A few weeks ago, Paulo and I decided to visit Jimmy’s Farm in Wherstead on our way back to Cambridge from Ipswich. We had lunch at the restaurant and it definitely exceeded our expectations.
Even though the restaurant itself is impressive (it’s located in a beautiful converted barn), I expected the food to be basic and decent fare with lots of fresh ingredients, especially pork. It was indeed all of this, but I noticed that there was a real expertise in the presentation and flavours of the dishes.
We were seated not too far from the kitchen and I was impressed that there was a very professional person on the pass. Everything ran very smoothly and the dishes were served at the right pace and temperature. I almost felt like I was in a fine dining restaurant with a proper chef rather than a farm restaurant. It turns out I wasn’t too far off the mark because I later found out that there is a new chef at the helm, Jon Gay, one of East Anglia’s youngest head chefs. I can only commend Jimmy’s Farm for recruiting such a fine chef and he is definitely elevating the restaurant to new heights.
The menu was very appetising and there were some tempting specials on the board. There were some pork based dishes, which we made a point to order as we were on a rare breed pig farm after all. My starter was from the menu: Jimmy’s farmhouse pâté with sweet onion chutney. It was served on a slate and came with fresh granary bread. It was a large portion, big enough for 2.
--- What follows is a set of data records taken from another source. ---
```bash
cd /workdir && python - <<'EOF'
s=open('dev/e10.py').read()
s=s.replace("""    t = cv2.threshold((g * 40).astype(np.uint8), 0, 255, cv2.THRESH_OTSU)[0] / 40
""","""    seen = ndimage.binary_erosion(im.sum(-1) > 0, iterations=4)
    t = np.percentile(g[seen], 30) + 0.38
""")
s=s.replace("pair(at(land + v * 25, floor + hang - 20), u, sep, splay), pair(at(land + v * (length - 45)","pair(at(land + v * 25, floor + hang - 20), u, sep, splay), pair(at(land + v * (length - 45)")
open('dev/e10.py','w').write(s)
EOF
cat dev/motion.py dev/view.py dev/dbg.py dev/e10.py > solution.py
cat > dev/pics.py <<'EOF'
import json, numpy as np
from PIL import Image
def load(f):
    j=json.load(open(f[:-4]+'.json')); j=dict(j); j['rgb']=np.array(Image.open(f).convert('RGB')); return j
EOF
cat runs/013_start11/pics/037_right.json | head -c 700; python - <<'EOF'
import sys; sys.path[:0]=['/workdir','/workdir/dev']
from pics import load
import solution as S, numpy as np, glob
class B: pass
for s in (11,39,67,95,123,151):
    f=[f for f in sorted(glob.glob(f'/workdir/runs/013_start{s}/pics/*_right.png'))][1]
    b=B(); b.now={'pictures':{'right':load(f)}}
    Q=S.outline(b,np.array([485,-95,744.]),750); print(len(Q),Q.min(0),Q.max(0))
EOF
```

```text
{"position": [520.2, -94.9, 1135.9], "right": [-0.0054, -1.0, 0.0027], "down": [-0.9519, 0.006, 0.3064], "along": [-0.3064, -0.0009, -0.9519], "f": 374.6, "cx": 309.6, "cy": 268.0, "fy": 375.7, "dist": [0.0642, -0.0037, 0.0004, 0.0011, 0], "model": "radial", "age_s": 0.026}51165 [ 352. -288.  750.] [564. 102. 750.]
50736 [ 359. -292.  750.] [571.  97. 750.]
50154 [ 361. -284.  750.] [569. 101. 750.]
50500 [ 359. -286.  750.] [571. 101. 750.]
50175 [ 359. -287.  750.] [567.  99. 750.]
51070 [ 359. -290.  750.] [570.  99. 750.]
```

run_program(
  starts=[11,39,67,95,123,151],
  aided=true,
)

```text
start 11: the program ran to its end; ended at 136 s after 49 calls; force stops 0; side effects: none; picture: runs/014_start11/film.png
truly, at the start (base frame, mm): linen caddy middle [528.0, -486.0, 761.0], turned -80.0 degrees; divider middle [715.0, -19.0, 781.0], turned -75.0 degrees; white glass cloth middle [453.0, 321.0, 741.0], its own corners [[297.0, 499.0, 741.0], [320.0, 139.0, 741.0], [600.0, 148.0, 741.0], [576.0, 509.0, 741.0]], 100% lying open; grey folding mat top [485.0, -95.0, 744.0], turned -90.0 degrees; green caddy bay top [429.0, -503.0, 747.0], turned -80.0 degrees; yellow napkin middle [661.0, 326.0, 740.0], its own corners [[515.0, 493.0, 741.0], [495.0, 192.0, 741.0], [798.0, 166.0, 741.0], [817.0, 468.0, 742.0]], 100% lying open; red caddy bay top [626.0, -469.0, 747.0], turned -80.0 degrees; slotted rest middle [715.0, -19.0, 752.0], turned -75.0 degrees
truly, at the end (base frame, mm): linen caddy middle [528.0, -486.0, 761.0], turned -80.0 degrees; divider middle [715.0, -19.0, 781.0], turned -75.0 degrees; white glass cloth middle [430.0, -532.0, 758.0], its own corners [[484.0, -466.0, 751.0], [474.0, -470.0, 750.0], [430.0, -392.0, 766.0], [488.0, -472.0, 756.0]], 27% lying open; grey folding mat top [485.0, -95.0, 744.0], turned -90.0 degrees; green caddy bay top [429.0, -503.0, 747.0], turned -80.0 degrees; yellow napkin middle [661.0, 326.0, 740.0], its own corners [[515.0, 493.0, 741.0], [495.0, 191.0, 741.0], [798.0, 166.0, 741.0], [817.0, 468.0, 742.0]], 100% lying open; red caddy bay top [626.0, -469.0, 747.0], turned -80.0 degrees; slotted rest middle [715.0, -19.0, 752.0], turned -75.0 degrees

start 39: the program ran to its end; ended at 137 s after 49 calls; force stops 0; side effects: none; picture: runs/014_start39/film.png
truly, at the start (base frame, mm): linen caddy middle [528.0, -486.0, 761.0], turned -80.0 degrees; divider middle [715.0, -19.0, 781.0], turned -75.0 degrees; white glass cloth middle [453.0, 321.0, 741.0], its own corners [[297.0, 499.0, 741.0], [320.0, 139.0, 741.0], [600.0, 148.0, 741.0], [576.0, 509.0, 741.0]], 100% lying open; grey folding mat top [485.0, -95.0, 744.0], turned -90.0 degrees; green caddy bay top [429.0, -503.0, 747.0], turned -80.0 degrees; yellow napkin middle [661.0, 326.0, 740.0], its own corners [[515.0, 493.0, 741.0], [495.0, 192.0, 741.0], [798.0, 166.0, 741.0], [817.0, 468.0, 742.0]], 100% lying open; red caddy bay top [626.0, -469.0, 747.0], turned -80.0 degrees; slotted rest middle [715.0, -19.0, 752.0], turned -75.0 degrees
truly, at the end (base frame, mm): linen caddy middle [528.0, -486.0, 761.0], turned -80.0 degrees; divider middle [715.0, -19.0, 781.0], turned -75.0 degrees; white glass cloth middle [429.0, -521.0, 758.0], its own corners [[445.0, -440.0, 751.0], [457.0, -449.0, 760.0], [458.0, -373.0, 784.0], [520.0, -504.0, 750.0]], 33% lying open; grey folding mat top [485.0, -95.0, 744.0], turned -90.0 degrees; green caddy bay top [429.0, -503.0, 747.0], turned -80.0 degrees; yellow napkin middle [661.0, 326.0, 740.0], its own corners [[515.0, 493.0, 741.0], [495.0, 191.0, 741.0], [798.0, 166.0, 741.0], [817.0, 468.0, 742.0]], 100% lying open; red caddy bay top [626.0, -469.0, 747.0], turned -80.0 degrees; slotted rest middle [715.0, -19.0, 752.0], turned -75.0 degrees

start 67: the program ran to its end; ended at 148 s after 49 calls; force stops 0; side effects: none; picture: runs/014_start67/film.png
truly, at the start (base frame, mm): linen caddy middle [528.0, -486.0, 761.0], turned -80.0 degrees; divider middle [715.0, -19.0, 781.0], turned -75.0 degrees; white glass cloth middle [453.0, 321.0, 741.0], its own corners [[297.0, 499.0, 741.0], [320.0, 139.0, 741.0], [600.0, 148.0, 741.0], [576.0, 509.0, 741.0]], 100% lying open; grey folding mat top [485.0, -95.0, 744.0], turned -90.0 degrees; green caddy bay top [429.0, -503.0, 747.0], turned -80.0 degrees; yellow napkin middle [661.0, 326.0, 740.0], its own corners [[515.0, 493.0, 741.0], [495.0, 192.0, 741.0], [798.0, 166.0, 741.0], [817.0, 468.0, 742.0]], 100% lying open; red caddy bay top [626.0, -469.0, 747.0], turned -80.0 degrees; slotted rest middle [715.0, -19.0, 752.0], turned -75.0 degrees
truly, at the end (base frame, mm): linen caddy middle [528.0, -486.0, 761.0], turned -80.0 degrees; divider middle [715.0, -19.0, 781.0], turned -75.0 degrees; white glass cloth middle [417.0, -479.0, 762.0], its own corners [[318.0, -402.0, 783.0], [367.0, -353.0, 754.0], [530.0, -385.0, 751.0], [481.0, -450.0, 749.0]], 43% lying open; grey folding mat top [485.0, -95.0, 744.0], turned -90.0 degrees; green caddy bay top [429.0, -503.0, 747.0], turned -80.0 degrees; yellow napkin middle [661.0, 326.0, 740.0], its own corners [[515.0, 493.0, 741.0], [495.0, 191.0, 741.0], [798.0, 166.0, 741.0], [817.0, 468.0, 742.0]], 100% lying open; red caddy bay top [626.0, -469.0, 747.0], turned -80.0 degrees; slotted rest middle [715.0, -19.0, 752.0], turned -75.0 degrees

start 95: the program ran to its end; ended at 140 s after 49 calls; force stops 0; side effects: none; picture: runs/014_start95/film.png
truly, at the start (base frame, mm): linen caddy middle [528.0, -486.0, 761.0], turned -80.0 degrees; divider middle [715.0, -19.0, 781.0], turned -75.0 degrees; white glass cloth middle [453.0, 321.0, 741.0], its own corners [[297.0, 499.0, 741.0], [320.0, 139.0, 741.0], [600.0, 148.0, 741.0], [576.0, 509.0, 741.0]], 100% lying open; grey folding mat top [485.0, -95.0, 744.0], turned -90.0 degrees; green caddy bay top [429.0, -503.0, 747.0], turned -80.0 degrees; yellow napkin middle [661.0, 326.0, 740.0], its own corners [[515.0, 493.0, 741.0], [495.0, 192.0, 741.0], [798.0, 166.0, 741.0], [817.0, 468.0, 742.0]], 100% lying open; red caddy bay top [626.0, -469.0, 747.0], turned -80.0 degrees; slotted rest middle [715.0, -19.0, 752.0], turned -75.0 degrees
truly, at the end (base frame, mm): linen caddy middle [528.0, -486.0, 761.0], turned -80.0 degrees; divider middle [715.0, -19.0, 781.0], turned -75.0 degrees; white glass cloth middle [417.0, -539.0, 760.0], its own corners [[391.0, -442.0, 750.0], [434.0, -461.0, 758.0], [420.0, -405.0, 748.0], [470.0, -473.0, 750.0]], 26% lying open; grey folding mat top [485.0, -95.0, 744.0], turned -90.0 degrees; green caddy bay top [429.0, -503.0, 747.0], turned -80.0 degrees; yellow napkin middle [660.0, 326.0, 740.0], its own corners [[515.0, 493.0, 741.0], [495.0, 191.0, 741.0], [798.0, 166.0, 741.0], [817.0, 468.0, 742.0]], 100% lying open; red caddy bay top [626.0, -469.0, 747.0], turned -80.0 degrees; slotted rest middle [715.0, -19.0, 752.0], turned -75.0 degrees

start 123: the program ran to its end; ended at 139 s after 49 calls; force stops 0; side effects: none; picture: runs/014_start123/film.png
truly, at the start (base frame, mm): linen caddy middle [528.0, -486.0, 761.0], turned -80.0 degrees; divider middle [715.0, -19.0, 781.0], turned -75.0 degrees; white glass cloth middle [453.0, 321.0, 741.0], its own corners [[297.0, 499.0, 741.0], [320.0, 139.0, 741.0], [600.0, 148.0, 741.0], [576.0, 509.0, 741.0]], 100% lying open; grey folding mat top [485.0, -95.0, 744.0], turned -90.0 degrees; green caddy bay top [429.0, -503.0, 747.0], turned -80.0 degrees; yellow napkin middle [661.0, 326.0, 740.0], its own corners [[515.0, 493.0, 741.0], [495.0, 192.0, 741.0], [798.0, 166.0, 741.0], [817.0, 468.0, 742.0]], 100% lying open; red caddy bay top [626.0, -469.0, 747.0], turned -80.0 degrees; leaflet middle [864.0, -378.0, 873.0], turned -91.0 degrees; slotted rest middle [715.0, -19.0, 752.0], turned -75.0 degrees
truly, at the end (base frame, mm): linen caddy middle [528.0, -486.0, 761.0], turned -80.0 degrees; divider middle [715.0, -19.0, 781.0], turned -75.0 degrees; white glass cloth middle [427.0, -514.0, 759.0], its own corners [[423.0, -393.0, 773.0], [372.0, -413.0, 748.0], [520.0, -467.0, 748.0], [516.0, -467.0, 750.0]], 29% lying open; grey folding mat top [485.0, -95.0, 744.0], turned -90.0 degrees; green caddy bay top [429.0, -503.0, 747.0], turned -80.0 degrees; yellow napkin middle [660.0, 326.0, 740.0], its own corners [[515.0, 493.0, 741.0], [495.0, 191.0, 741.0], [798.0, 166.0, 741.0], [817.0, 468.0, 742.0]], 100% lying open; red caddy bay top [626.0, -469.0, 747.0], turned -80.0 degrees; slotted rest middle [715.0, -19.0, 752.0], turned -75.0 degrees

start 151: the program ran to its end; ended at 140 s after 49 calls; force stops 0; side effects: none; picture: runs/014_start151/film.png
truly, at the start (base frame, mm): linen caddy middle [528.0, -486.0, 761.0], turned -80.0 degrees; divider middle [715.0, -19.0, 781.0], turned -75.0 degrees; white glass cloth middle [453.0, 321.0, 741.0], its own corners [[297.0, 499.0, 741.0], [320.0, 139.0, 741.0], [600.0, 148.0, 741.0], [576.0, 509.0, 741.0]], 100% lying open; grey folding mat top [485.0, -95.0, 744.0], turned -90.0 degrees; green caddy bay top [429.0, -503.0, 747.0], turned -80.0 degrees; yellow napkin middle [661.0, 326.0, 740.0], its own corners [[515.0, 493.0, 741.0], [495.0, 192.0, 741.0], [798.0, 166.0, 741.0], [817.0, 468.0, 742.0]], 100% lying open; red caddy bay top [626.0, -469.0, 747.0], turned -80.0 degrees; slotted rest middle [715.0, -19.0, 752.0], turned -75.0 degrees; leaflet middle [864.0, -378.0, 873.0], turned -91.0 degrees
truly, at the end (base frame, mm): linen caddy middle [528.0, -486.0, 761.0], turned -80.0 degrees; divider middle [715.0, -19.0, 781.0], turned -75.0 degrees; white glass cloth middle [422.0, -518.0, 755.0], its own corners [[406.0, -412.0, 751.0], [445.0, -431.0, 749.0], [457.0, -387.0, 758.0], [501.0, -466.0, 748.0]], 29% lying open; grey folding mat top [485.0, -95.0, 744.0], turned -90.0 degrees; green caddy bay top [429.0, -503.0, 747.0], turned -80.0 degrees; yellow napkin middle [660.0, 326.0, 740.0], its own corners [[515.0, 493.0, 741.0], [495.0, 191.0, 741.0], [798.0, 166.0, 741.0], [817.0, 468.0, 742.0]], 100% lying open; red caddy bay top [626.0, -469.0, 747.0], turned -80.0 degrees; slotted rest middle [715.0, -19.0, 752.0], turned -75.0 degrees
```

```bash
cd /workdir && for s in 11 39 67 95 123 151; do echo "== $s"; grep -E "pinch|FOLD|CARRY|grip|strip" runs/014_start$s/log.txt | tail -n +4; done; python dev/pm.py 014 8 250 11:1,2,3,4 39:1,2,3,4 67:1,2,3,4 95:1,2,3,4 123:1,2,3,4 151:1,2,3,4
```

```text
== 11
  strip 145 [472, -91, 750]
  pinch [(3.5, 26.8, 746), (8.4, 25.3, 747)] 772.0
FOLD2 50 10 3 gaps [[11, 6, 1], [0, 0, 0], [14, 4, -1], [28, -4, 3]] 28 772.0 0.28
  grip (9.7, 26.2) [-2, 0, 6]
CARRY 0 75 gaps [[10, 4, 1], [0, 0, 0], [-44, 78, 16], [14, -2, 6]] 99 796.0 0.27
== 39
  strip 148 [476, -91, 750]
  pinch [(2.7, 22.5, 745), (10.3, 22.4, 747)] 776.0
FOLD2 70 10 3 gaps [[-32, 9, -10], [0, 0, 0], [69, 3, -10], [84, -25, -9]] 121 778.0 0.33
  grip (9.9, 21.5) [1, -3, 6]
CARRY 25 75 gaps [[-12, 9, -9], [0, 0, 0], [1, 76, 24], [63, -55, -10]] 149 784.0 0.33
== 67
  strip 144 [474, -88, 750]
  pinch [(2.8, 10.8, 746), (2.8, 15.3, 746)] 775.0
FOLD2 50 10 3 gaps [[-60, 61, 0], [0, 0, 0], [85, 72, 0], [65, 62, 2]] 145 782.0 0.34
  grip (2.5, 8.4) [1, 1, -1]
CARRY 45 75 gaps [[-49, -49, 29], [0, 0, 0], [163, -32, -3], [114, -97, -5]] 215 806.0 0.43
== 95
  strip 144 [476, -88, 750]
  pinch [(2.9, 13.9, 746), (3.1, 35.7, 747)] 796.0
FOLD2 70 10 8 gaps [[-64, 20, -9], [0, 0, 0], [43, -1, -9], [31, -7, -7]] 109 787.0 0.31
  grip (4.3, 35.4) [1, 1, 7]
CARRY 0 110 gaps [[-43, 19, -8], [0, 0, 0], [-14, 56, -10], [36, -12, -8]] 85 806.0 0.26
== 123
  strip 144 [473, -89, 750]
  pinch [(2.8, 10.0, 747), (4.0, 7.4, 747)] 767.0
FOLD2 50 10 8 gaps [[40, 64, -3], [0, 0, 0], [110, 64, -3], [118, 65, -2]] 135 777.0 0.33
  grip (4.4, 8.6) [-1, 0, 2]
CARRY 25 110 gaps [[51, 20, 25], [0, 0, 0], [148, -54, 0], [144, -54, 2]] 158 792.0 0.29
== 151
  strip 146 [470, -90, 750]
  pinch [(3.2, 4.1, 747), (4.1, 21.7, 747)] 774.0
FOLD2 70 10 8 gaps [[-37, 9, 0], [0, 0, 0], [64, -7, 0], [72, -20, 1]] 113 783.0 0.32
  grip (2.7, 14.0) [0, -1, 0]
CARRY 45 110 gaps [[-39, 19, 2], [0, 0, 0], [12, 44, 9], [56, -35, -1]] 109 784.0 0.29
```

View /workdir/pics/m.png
Paulo chose the potted ham hock with pistachios and toasted brioche from the specials board. It was beautifully presented and the flavour of the pork was superior. The crispy salad on the side added taste, colour and texture.
My main was Jimmy’s free range, rare breed sausages and creamy mashed potato finished with a classic onion gravy. Sausages and mash are one of my favourite comfort foods and this one went beyond a standard version of this dish. The onion gravy was superb. I was so impressed with the sausages I headed straight to the butcher after my meal and stocked up on all of their varieties.
Paulo once again chose from the specials board: wild garlic and somerset brie tart with buttered new potatoes and wild herb and brazil nut pesto. Even though this is a rare breed pig farm, there were some impressive non-meat dishes and this was one of them.
As my pâté starter was so filling, I didn’t have room for dessert. Paulo ordered the lemon posset with shortbread biscuits. The lemon posset was creamy and tangy, nicely balanced by the sweetness of the biscuits.
We were pleasantly surprised that we could enjoy such high quality cuisine in a casual, non-fussy setting. This lunchtime experience at Jimmy’s Restaurant offered us the best of both worlds.
The owners, managers or staff did not invite me to visit this establishment and were unaware that my experience would be the basis of a written review. It is based on my experience at my own cost and I did not receive compensation for my review.